F.S. : Il y a une réaction que l’on voit souvent sur les réseaux sociaux quand les victimes dénoncent les violences sexuelles qu’elles ont subies, c’est la mise en avant du concept de « présomption d’innocence » pour interdire la mise en cause publique des agresseurs. Que pensez-vous de ce concept de présomption d’innocence utilisé tant dans le sens très large qui lui est donné sur les réseaux sociaux que dans le sens strictement judiciaire ?

M.S. : Il s’agit d’une interprétation contestable parce que, par définition, les femmes qui dénoncent les violences accusent quelqu’un, et on ne peut pas reprocher à quelqu’un de dénoncer les violences qu’elle a subies. La présomption d’innocence, ce n’est que par rapport à une condamnation en justice, ça ne doit être employé que dans ce contexte. De toute façon, la plupart des concepts juridiques sont détournés pour bâillonner les victimes et les intimider de toutes les façons possibles.

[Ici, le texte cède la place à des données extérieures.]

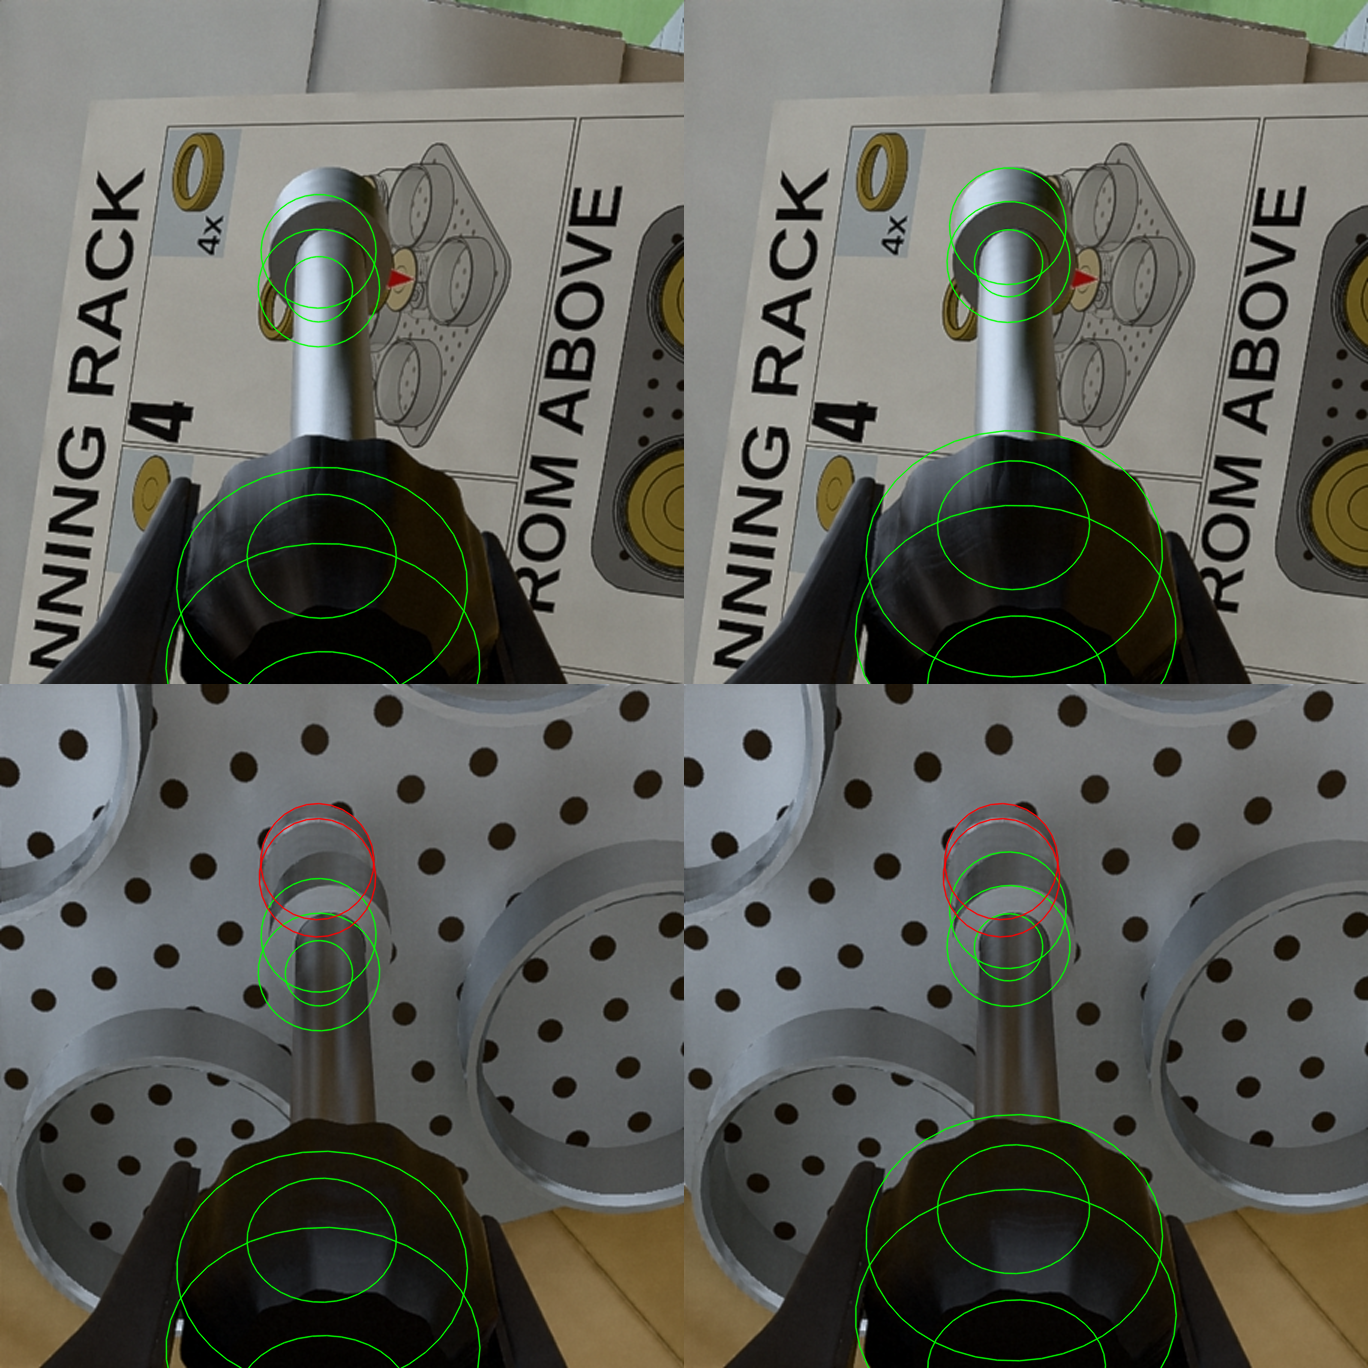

Dès qu’elles commencent à essayer de dire ce qui leur est arrivé, tout le monde cherche à les intimider : on les menace plus ou moins explicitement, on les culpabilise, on leur fait peur en évoquant les conséquences de leur dénonciation, toute la culture du viol se met en branle pour inverser les responsabilités et les embrouiller par tous les moyens. Ce concept de présomption d’innocence n’est utilisé que pour faire taire. Dans un contexte judiciaire, c’est normal qu’on ne dise pas publiquement que quelqu’un est coupable tant que la procédure n’a pas été finalisée, mais quand l’agresseur a avoué, qu’il y a toutes les preuves, on en arrive à un concept qui devient complètement délirant–parce qu’on continue quand même à parler de «présumé agresseur »–c’est une situation aberrante.

F.S. : Oui, par exemple dans le cas du violeur de la Sambre, il a avoué, c’est quand même assez clair, ce qui s’est passé, ça laisse peu de place au doute… Mais il faudrait quand même dire « le présumé violeur », ça devient quelque chose de complètement rhétorique. Et aussi, si on met tout le temps en avant cette présomption d’innocence dans le cas d’un agresseur sexuel, ça implique d’une certaine façon que la personne qui l’accuse ment…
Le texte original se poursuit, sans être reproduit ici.